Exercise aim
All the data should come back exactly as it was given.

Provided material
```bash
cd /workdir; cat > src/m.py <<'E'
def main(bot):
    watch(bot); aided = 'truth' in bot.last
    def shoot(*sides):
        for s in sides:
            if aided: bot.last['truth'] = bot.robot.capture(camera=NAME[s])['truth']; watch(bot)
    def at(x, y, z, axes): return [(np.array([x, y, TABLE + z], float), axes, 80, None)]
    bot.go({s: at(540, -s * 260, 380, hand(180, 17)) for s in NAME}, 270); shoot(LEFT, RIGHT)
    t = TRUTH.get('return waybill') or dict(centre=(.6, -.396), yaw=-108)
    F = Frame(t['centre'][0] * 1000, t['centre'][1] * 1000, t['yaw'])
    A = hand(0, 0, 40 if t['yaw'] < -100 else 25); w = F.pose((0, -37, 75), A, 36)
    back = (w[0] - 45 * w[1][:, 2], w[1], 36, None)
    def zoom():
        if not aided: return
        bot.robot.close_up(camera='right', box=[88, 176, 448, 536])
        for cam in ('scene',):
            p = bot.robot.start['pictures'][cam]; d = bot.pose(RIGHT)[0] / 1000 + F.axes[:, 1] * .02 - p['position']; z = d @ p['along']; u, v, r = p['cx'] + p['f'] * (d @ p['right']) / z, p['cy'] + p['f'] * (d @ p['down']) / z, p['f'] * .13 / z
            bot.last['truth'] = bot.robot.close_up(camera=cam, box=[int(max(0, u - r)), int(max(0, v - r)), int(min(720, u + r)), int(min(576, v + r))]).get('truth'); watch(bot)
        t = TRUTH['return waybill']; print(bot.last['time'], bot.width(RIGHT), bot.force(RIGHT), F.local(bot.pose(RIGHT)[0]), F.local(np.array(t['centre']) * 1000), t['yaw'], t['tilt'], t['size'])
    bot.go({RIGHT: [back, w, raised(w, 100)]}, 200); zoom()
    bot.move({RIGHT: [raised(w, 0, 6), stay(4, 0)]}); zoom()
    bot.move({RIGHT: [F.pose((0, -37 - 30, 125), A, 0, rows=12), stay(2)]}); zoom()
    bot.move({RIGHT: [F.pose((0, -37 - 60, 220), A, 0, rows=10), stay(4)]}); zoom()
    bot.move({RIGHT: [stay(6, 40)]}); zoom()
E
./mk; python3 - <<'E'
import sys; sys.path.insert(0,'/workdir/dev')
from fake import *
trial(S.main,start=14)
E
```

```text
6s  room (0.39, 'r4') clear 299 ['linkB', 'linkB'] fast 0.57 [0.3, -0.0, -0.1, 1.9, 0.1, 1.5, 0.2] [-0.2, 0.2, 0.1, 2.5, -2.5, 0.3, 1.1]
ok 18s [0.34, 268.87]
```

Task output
```bash
cd /workdir; cat > src/m.py <<'E'
def main(bot):
    watch(bot); aided = 'truth' in bot.last
    def shoot(*sides):
        for s in sides:
            if aided: bot.last['truth'] = bot.robot.capture(camera=NAME[s])['truth']; watch(bot)
    def at(x, y, z, axes): return [(np.array([x, y, TABLE + z], float), axes, 80, None)]
    bot.go({s: at(540, -s * 260, 380, hand(180, 17)) for s in NAME}, 270); shoot(LEFT, RIGHT)
    t = TRUTH.get('return waybill') or dict(centre=(.6, -.396), yaw=-108)
    F = Frame(t['centre'][0] * 1000, t['centre'][1] * 1000, t['yaw'])
    A = hand(0, 0, 40 if t['yaw'] < -100 else 25); w = F.pose((0, -37, 75), A, 36)
    back = (w[0] - 45 * w[1][:, 2], w[1], 36, None)
    def zoom():
        if not aided: return
        bot.robot.close_up(camera='right', box=[88, 176, 448, 536])
        for cam in ('scene',):
            p = bot.robot.start['pictures'][cam]; d = bot.pose(RIGHT)[0] / 1000 + F.axes[:, 1] * .02 - p['position']; z = d @ p['along']; u, v, r = p['cx'] + p['f'] * (d @ p['right']) / z, p['cy'] + p['f'] * (d @ p['down']) / z, p['f'] * .13 / z
            bot.last['truth'] = bot.robot.close_up(camera=cam, box=[int(max(0, u - r)), int(max(0, v - r)), int(min(720, u + r)), int(min(576, v + r))]).get('truth'); watch(bot)
        t = TRUTH['return waybill']; print(bot.last['time'], bot.width(RIGHT), bot.force(RIGHT), F.local(bot.pose(RIGHT)[0]), F.local(np.array(t['centre']) * 1000), t['yaw'], t['tilt'], t['size'])
    bot.go({RIGHT: [back, w, raised(w, 100)]}, 200); zoom()
    bot.move({RIGHT: [raised(w, 0, 6), stay(4, 0)]}); zoom()
    bot.move({RIGHT: [F.pose((0, -37 - 30, 125), A, 0, rows=12), stay(2)]}); zoom()
    bot.move({RIGHT: [F.pose((0, -37 - 60, 220), A, 0, rows=10), stay(4)]}); zoom()
    bot.move({RIGHT: [stay(6, 40)]}); zoom()
E
./mk; python3 - <<'E'
import sys; sys.path.insert(0,'/workdir/dev')
from fake import *
trial(S.main,start=14)
E
```

```text
6s  room (0.39, 'r4') clear 299 ['linkB', 'linkB'] fast 0.57 [0.3, -0.0, -0.1, 1.9, 0.1, 1.5, 0.2] [-0.2, 0.2, 0.1, 2.5, -2.5, 0.3, 1.1]
ok 18s [0.34, 268.87]
```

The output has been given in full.